Allergan Board Excoriated in Takeover Saga

     LOS ANGELES (CN) – Billionaire William Ackman’s plan to take over Allergan found support in a new federal shareholder action amid reports that Activis put in a $60 billion bid.
     Mary Tolaro, an Ohio-based Allergan shareholder, filed a derivative and direct class action complaint against Allergen’s board of directors on Wednesday.
     The lawsuit comes on the heels of an adverse ruling against Allergan shareholders in the Delaware Chancery court, which on Nov. 7, found that it is too early to let stockholders install board members favorable to the takeover.
     Ackman is aggressively pursuing Allergan through his hedge fund, Pershing Square Capital Management, which has teamed up with Canadian firm Valeant Pharmaceutical International to mount a hostile takeover of the company.
     On Aug. 1, the pharmaceutical filed a federal complaint in Santa Ana to keep Allergan’s board of directors intact. Valeant and Ackman wanted to install executives more receptive to a merger; the Allergan board had rejected Pershing’s unsolicited offer more than two years ago.
     Pershing and Valeant made a $54 billion offer for the company in June, which Allergan again rebuffed.
     U.S. District David Carter dealt the company a blow last week when he declined to block Pershing from voting its 9.7 percent stake at a Dec. 18 Allergan shareholder meeting.

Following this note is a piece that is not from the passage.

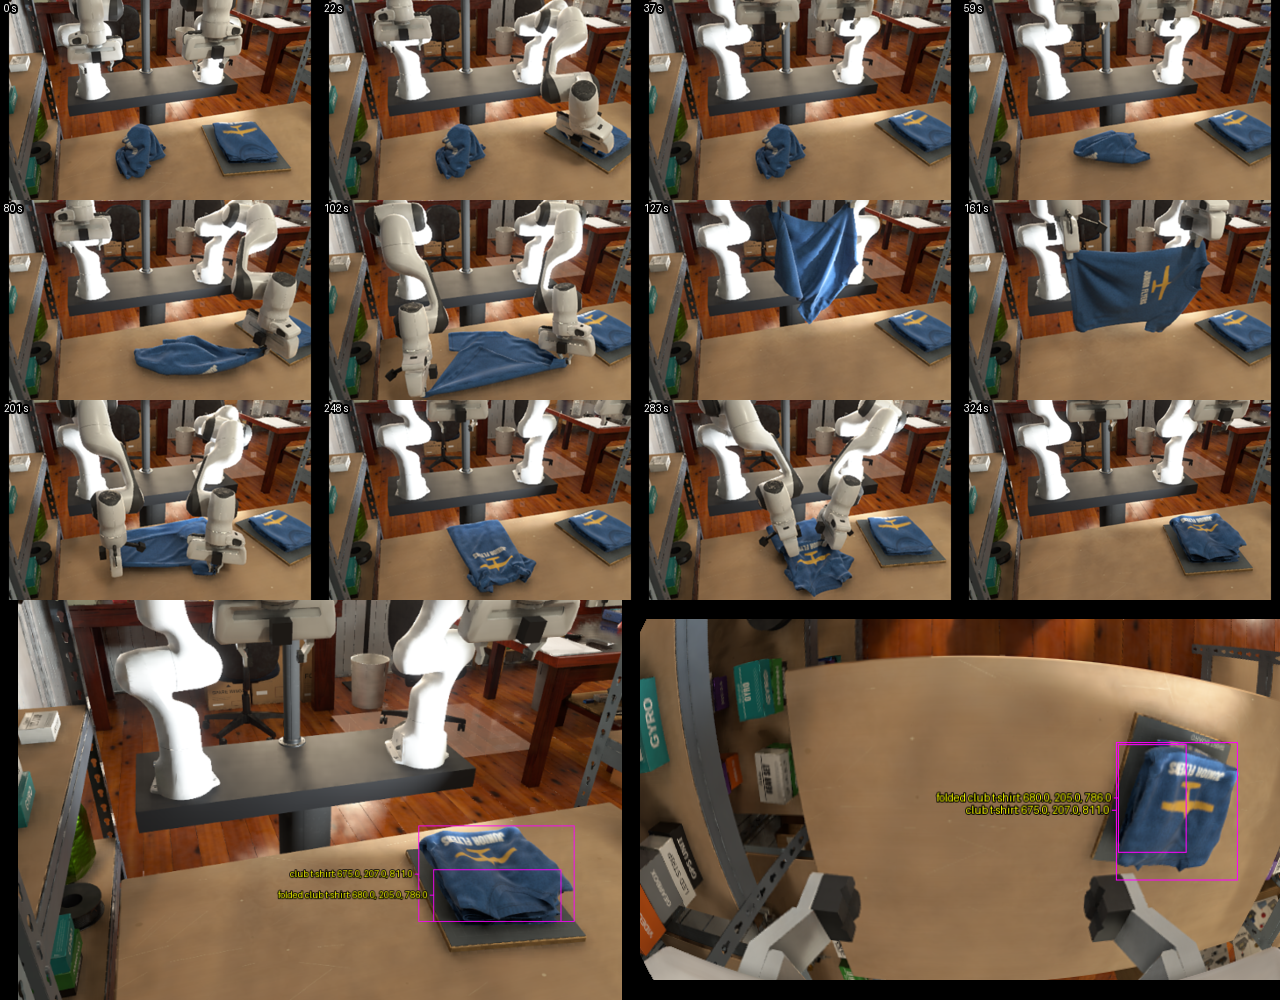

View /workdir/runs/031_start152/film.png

Allergan has appealed.
     In another twist in the saga, Bloomberg reported this week that Irish firm Actavis is negotiating a deal with Allergan to acquire the company for $60 billion and beat off Ackman’s acquisition.
     Tolaro’s shareholder complaint meanwhile says that Allergan directors are more interested in protecting their salaries and bonuses than protecting stockholders. Their rejection of the Valeant deal contravenes advice from investment bank Goldman Sachs, according to the complaint.
     Since 2011, CEO David E.I. Pyott has earned $15.7 million per year and holds Allergan options worth $350 million, the complaint says.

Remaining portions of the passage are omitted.